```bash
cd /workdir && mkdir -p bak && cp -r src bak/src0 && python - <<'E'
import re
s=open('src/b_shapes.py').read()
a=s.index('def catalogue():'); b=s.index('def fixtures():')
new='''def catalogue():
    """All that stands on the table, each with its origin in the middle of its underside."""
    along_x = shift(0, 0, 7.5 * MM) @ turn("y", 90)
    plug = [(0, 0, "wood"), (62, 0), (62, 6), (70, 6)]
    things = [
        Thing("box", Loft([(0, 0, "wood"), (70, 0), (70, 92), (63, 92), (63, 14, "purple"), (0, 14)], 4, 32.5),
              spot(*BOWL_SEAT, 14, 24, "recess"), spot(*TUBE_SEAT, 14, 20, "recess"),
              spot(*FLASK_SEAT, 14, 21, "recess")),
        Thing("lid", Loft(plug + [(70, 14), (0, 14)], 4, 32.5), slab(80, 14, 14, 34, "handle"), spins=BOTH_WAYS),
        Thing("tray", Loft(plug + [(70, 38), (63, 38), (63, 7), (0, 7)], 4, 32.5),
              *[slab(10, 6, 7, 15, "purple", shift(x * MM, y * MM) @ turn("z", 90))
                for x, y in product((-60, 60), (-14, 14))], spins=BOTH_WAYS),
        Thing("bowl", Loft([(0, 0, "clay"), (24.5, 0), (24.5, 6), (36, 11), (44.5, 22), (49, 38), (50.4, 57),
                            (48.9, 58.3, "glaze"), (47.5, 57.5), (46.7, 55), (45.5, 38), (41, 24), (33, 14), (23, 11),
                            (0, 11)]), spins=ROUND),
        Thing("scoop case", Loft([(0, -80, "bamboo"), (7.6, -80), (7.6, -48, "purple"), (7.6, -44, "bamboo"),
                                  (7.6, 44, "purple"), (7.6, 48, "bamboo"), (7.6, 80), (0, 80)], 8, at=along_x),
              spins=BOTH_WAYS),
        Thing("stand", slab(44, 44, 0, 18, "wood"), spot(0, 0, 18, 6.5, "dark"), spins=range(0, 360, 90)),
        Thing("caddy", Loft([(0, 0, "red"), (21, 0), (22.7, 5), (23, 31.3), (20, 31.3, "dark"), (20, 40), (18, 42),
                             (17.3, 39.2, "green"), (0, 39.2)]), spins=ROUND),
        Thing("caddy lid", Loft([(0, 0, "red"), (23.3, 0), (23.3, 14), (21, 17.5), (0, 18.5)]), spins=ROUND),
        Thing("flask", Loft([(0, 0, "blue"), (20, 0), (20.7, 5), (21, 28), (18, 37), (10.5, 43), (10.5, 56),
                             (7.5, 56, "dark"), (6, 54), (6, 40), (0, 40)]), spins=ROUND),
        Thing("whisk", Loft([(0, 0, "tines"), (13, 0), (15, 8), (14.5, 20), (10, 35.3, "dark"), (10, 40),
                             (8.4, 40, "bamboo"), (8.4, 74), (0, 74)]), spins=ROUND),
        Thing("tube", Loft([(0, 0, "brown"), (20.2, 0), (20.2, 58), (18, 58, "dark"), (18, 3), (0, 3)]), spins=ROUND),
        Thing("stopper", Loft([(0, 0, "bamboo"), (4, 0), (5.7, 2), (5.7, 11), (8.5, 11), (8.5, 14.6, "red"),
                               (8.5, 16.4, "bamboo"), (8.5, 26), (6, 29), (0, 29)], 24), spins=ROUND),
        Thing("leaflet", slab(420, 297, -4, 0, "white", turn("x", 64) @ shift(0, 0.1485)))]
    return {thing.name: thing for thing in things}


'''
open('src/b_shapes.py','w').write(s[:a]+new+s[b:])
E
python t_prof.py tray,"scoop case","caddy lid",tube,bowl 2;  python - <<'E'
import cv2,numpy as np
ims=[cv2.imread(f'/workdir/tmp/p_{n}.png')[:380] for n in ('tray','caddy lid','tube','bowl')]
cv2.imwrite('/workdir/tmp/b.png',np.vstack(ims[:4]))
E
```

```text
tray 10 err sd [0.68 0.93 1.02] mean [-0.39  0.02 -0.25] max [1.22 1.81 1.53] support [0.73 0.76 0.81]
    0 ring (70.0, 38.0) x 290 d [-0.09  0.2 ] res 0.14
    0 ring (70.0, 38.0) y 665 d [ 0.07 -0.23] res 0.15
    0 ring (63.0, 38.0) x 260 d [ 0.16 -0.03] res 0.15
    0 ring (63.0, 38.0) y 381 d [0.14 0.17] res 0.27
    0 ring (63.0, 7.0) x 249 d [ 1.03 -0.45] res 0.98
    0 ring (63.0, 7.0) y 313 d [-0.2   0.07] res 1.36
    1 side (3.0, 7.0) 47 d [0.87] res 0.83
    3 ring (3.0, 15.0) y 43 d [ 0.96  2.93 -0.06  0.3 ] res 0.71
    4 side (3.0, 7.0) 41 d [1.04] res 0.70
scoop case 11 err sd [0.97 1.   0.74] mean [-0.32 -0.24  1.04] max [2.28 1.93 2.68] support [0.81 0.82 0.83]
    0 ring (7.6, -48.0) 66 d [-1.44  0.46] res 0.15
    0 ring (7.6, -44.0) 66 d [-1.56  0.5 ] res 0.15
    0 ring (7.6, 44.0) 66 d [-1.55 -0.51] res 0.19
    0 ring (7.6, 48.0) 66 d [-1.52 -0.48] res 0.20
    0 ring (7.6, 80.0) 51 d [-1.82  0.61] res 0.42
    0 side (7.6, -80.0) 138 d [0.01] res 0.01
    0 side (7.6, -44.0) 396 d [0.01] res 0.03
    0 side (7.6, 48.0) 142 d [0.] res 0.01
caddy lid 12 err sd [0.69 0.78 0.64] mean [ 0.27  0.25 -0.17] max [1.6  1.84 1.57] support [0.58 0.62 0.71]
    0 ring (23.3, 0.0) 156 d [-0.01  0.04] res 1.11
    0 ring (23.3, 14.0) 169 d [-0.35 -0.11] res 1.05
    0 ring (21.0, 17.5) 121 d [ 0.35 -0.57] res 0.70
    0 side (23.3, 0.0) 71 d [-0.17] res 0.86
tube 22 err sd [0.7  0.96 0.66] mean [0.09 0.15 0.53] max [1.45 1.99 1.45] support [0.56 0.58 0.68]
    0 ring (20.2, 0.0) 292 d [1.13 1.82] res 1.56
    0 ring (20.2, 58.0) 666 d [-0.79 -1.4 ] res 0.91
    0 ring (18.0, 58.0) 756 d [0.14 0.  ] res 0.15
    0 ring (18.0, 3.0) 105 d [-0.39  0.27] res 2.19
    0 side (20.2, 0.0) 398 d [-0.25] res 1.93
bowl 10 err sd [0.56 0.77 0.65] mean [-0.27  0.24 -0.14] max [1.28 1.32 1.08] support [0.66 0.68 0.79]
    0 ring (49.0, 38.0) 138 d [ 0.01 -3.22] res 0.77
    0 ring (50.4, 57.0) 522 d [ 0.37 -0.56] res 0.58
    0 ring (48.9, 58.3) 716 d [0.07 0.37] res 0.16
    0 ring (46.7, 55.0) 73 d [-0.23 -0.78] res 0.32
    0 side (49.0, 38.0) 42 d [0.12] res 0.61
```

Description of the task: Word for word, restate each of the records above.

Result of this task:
```bash
cd /workdir && mkdir -p bak && cp -r src bak/src0 && python - <<'E'
import re
s=open('src/b_shapes.py').read()
a=s.index('def catalogue():'); b=s.index('def fixtures():')
new='''def catalogue():
    """All that stands on the table, each with its origin in the middle of its underside."""
    along_x = shift(0, 0, 7.5 * MM) @ turn("y", 90)
    plug = [(0, 0, "wood"), (62, 0), (62, 6), (70, 6)]
    things = [
        Thing("box", Loft([(0, 0, "wood"), (70, 0), (70, 92), (63, 92), (63, 14, "purple"), (0, 14)], 4, 32.5),
              spot(*BOWL_SEAT, 14, 24, "recess"), spot(*TUBE_SEAT, 14, 20, "recess"),
              spot(*FLASK_SEAT, 14, 21, "recess")),
        Thing("lid", Loft(plug + [(70, 14), (0, 14)], 4, 32.5), slab(80, 14, 14, 34, "handle"), spins=BOTH_WAYS),
        Thing("tray", Loft(plug + [(70, 38), (63, 38), (63, 7), (0, 7)], 4, 32.5),
              *[slab(10, 6, 7, 15, "purple", shift(x * MM, y * MM) @ turn("z", 90))
                for x, y in product((-60, 60), (-14, 14))], spins=BOTH_WAYS),
        Thing("bowl", Loft([(0, 0, "clay"), (24.5, 0), (24.5, 6), (36, 11), (44.5, 22), (49, 38), (50.4, 57),
                            (48.9, 58.3, "glaze"), (47.5, 57.5), (46.7, 55), (45.5, 38), (41, 24), (33, 14), (23, 11),
                            (0, 11)]), spins=ROUND),
        Thing("scoop case", Loft([(0, -80, "bamboo"), (7.6, -80), (7.6, -48, "purple"), (7.6, -44, "bamboo"),
                                  (7.6, 44, "purple"), (7.6, 48, "bamboo"), (7.6, 80), (0, 80)], 8, at=along_x),
              spins=BOTH_WAYS),
        Thing("stand", slab(44, 44, 0, 18, "wood"), spot(0, 0, 18, 6.5, "dark"), spins=range(0, 360, 90)),
        Thing("caddy", Loft([(0, 0, "red"), (21, 0), (22.7, 5), (23, 31.3), (20, 31.3, "dark"), (20, 40), (18, 42),
                             (17.3, 39.2, "green"), (0, 39.2)]), spins=ROUND),
        Thing("caddy lid", Loft([(0, 0, "red"), (23.3, 0), (23.3, 14), (21, 17.5), (0, 18.5)]), spins=ROUND),
        Thing("flask", Loft([(0, 0, "blue"), (20, 0), (20.7, 5), (21, 28), (18, 37), (10.5, 43), (10.5, 56),
                             (7.5, 56, "dark"), (6, 54), (6, 40), (0, 40)]), spins=ROUND),
        Thing("whisk", Loft([(0, 0, "tines"), (13, 0), (15, 8), (14.5, 20), (10, 35.3, "dark"), (10, 40),
                             (8.4, 40, "bamboo"), (8.4, 74), (0, 74)]), spins=ROUND),
        Thing("tube", Loft([(0, 0, "brown"), (20.2, 0), (20.2, 58), (18, 58, "dark"), (18, 3), (0, 3)]), spins=ROUND),
        Thing("stopper", Loft([(0, 0, "bamboo"), (4, 0), (5.7, 2), (5.7, 11), (8.5, 11), (8.5, 14.6, "red"),
                               (8.5, 16.4, "bamboo"), (8.5, 26), (6, 29), (0, 29)], 24), spins=ROUND),
        Thing("leaflet", slab(420, 297, -4, 0, "white", turn("x", 64) @ shift(0, 0.1485)))]
    return {thing.name: thing for thing in things}


'''
open('src/b_shapes.py','w').write(s[:a]+new+s[b:])
E
python t_prof.py tray,"scoop case","caddy lid",tube,bowl 2;  python - <<'E'
import cv2,numpy as np
ims=[cv2.imread(f'/workdir/tmp/p_{n}.png')[:380] for n in ('tray','caddy lid','tube','bowl')]
cv2.imwrite('/workdir/tmp/b.png',np.vstack(ims[:4]))
E
```

```text
tray 10 err sd [0.68 0.93 1.02] mean [-0.39  0.02 -0.25] max [1.22 1.81 1.53] support [0.73 0.76 0.81]
    0 ring (70.0, 38.0) x 290 d [-0.09  0.2 ] res 0.14
    0 ring (70.0, 38.0) y 665 d [ 0.07 -0.23] res 0.15
    0 ring (63.0, 38.0) x 260 d [ 0.16 -0.03] res 0.15
    0 ring (63.0, 38.0) y 381 d [0.14 0.17] res 0.27
    0 ring (63.0, 7.0) x 249 d [ 1.03 -0.45] res 0.98
    0 ring (63.0, 7.0) y 313 d [-0.2   0.07] res 1.36
    1 side (3.0, 7.0) 47 d [0.87] res 0.83
    3 ring (3.0, 15.0) y 43 d [ 0.96  2.93 -0.06  0.3 ] res 0.71
    4 side (3.0, 7.0) 41 d [1.04] res 0.70
scoop case 11 err sd [0.97 1.   0.74] mean [-0.32 -0.24  1.04] max [2.28 1.93 2.68] support [0.81 0.82 0.83]
    0 ring (7.6, -48.0) 66 d [-1.44  0.46] res 0.15
    0 ring (7.6, -44.0) 66 d [-1.56  0.5 ] res 0.15
    0 ring (7.6, 44.0) 66 d [-1.55 -0.51] res 0.19
    0 ring (7.6, 48.0) 66 d [-1.52 -0.48] res 0.20
    0 ring (7.6, 80.0) 51 d [-1.82  0.61] res 0.42
    0 side (7.6, -80.0) 138 d [0.01] res 0.01
    0 side (7.6, -44.0) 396 d [0.01] res 0.03
    0 side (7.6, 48.0) 142 d [0.] res 0.01
caddy lid 12 err sd [0.69 0.78 0.64] mean [ 0.27  0.25 -0.17] max [1.6  1.84 1.57] support [0.58 0.62 0.71]
    0 ring (23.3, 0.0) 156 d [-0.01  0.04] res 1.11
    0 ring (23.3, 14.0) 169 d [-0.35 -0.11] res 1.05
    0 ring (21.0, 17.5) 121 d [ 0.35 -0.57] res 0.70
    0 side (23.3, 0.0) 71 d [-0.17] res 0.86
tube 22 err sd [0.7  0.96 0.66] mean [0.09 0.15 0.53] max [1.45 1.99 1.45] support [0.56 0.58 0.68]
    0 ring (20.2, 0.0) 292 d [1.13 1.82] res 1.56
    0 ring (20.2, 58.0) 666 d [-0.79 -1.4 ] res 0.91
    0 ring (18.0, 58.0) 756 d [0.14 0.  ] res 0.15
    0 ring (18.0, 3.0) 105 d [-0.39  0.27] res 2.19
    0 side (20.2, 0.0) 398 d [-0.25] res 1.93
bowl 10 err sd [0.56 0.77 0.65] mean [-0.27  0.24 -0.14] max [1.28 1.32 1.08] support [0.66 0.68 0.79]
    0 ring (49.0, 38.0) 138 d [ 0.01 -3.22] res 0.77
    0 ring (50.4, 57.0) 522 d [ 0.37 -0.56] res 0.58
    0 ring (48.9, 58.3) 716 d [0.07 0.37] res 0.16
    0 ring (46.7, 55.0) 73 d [-0.23 -0.78] res 0.32
    0 side (49.0, 38.0) 42 d [0.12] res 0.61
```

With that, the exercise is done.